Yeah, they like to tell you you can’t do it. Those distressing spirits live within your own head. The moment you decide to make a change, they try to tell you that you’re not going to make it, that you waited too long to get your life together, that there are too many things behind you to ever think that there’s a future ahead of you. You’ve got to watch out for these distressing spirits that we allow to have access to our destiny. The types of distressing spirits that make it so challenging to maintain a pure heart because now it’s been contaminated with fear that says you’re never going to marry again, you’re never going to love again, you’re going to be just like your daddy, you’re going to be in and out of prison. Those voices, those voices that haunt us and taunt us, make us stop living our best life.
These distressing spirits can only be rebuked when we begin to open ourselves up in such a way that we say, „Fill me up with your spirit.“ Because if I could be filled up with your spirit, maybe I could drown out the voices of these distressing spirits. If I could be filled up with your spirit, maybe I would have the confidence to be who you’ve called me to be if I could just let go of these distressing spirits.
So David played music with his hand as at other times, but there was a spear in Saul’s hand. You’ve got to stay right here. So here’s David playing the harp for his enemy, trying to soothe the very person who he knew had a vendetta against him. Couldn’t be me, not going to lie to you. I’d just slain a giant with stones, and you’ve got an attitude with me? Lord knows, you’d have to watch the way you talk to me. But somehow, David didn’t let his potential blow his head up in such a way that he forgot how to play the harp for his enemies, how to speak well over the very people who meant to harm him, how to forgive people before they even trespassed against him, how to live in a place of such humility that he could recognize that someone was distressed and still decide to be peace.
You see, because one of two things is going to happen when you’re connected with a distressed spirit: they’re either going to make you distressed, or you can bring about peace. When you allow someone else’s distressed spirit to become your personality, then you allow distress to win when you have the power working on the inside of you to calm the storms.
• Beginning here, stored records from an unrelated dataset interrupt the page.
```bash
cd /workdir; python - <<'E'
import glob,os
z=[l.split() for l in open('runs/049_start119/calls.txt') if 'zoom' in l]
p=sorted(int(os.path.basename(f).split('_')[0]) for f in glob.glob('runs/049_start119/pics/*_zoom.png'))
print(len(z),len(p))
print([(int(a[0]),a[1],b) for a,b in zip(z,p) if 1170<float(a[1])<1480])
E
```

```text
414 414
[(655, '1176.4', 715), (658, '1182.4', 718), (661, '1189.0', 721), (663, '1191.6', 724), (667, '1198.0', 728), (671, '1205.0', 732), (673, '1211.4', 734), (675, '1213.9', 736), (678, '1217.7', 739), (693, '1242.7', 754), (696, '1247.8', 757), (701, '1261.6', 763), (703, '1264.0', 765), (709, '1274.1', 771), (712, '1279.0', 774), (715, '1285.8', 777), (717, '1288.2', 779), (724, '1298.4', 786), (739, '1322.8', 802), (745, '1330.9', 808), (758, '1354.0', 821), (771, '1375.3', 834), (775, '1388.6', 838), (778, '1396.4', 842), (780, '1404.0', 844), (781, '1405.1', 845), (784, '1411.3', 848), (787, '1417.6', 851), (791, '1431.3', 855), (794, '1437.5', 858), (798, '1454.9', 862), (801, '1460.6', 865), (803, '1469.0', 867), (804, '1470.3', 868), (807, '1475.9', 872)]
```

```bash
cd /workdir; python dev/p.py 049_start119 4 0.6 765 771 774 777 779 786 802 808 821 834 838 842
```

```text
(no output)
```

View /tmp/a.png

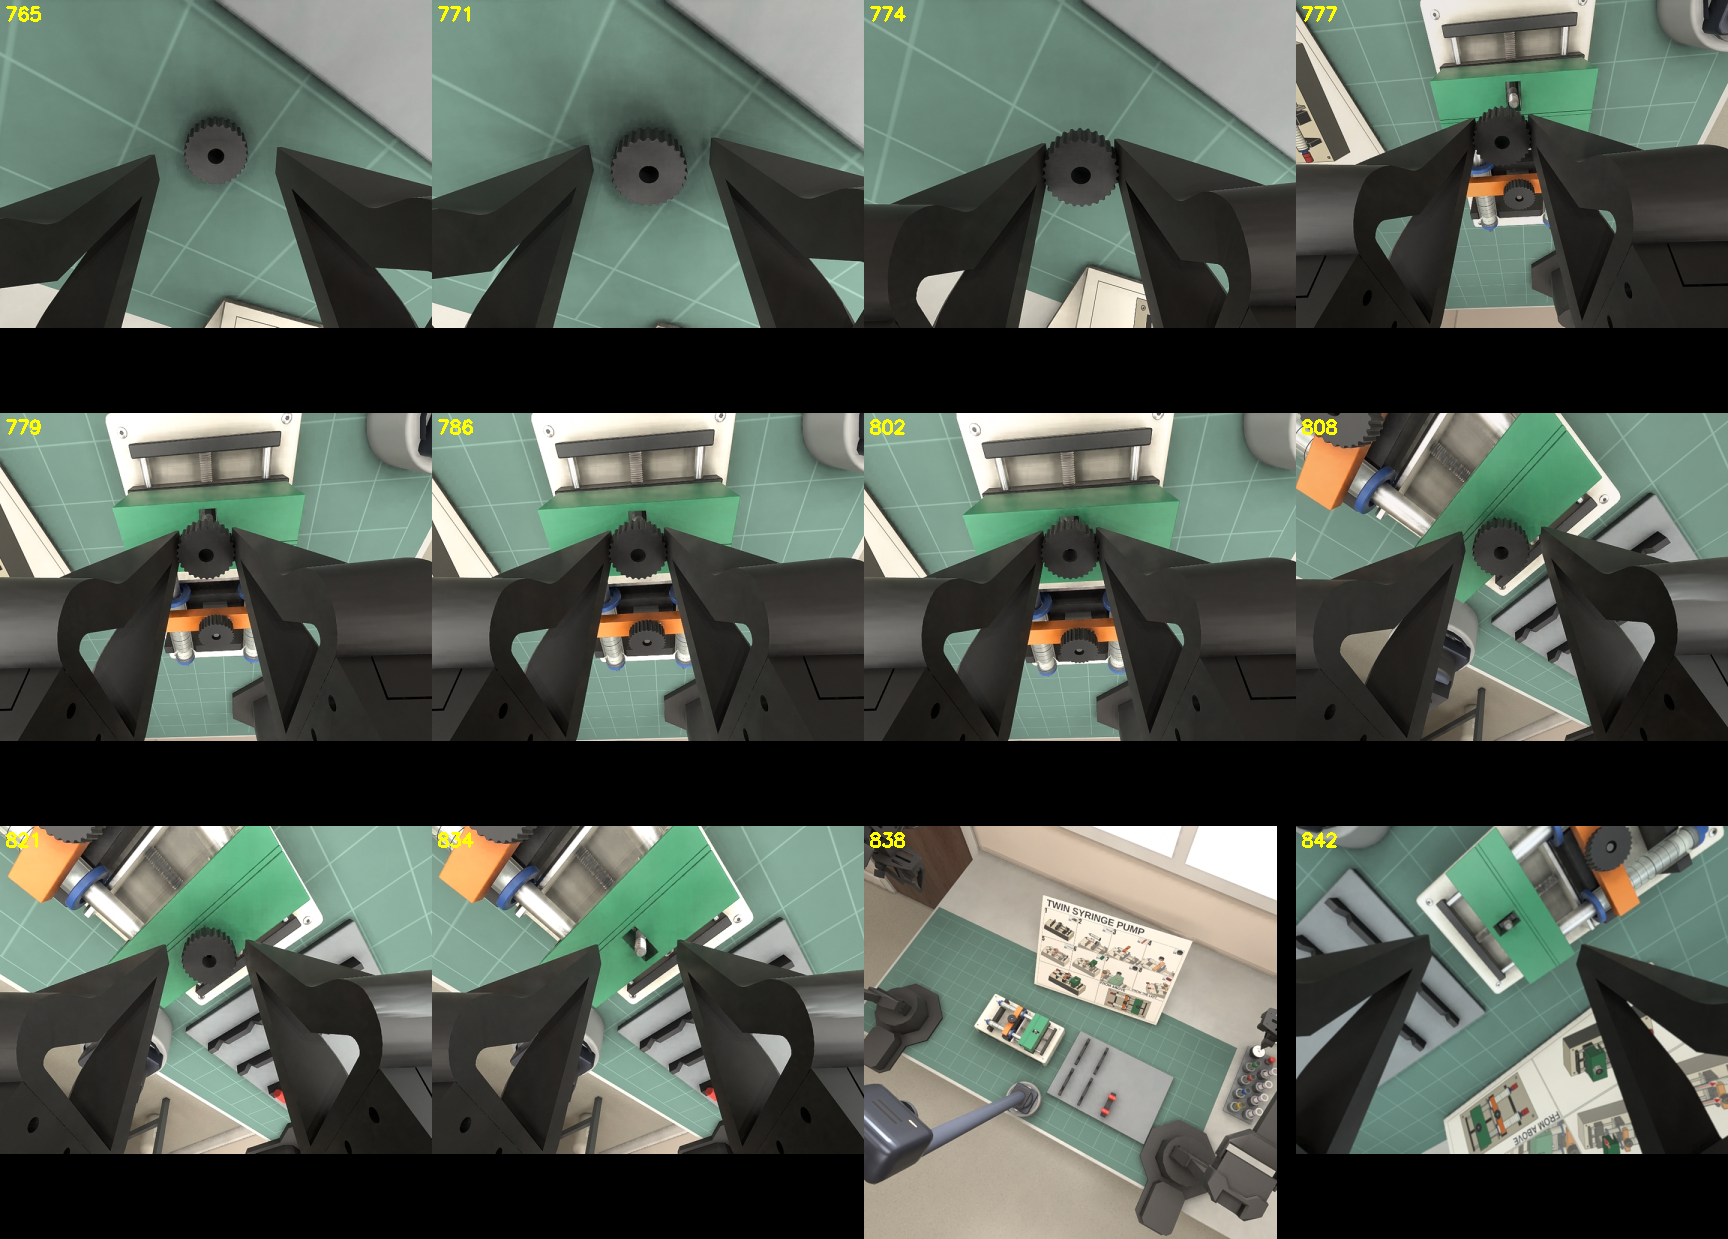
I thought to myself, okay, so he’s going to play the harp— that’s beautiful. But Saul has a spear in his hand, which means that as long as his hands are on the harp, he can’t protect himself against the spear. Obviously, he knows that Saul has this distressing spirit, so he’s probably rambling and ranting around the kingdom all while he’s playing this harp. I would think that there would be a part of David that wanted to be able to have his hands free in case he needed to protect himself.
Verse 11 continues, and it says, „And Saul cast the spear, for he said, 'I will pin David to the wall.'“ But David escaped his presence twice—all while playing the harp. Saul is trying to figure out how he is going to take David out, and David is playing the harp when a spear flies by his head.
Perhaps David thought, „Well, that’s odd. You know, while I’m trying to soothe you, you would throw a dagger at me? That while I’m trying to help you become the best version of yourself, you would speak ill against me? Well, that’s odd. That I was trying to help you while you’re trying to hurt me. That I was trying to elevate you to a certain consciousness and elevate you to a certain way of thinking, and you were throwing daggers at the very person who’s risking their life, risking their career, risking their reputation to protect you. How could you throw a spear at me? Yeah, how dare you!“
The Spear as Incision
And that’s when you know you’re in the right room. As I was studying, something really got in my spirit. If you’re taking notes, I want you to write this down because I believe that you need to hang on to this the next time someone tries to cut you. The next time someone tries to cut your dreams or cut your destiny or throw a spear while you’re trying to help, I want you to know that their cut was an incision that was meant to force you into a decision about changing your life. Their cut was an incision. They thought it was a cut, but it was really surgery. That incision was meant to force you to make a decision about changing your life. Their cut was meant to force you to make some boundaries, to create some standards, to learn some lessons. And though you learned them the hard way because you had to bleed a little, God wanted me to tell you that you don’t have to bleed from that same cut again if you would just make the decision about your life that prevents those types of people and situations from recurring over and over again.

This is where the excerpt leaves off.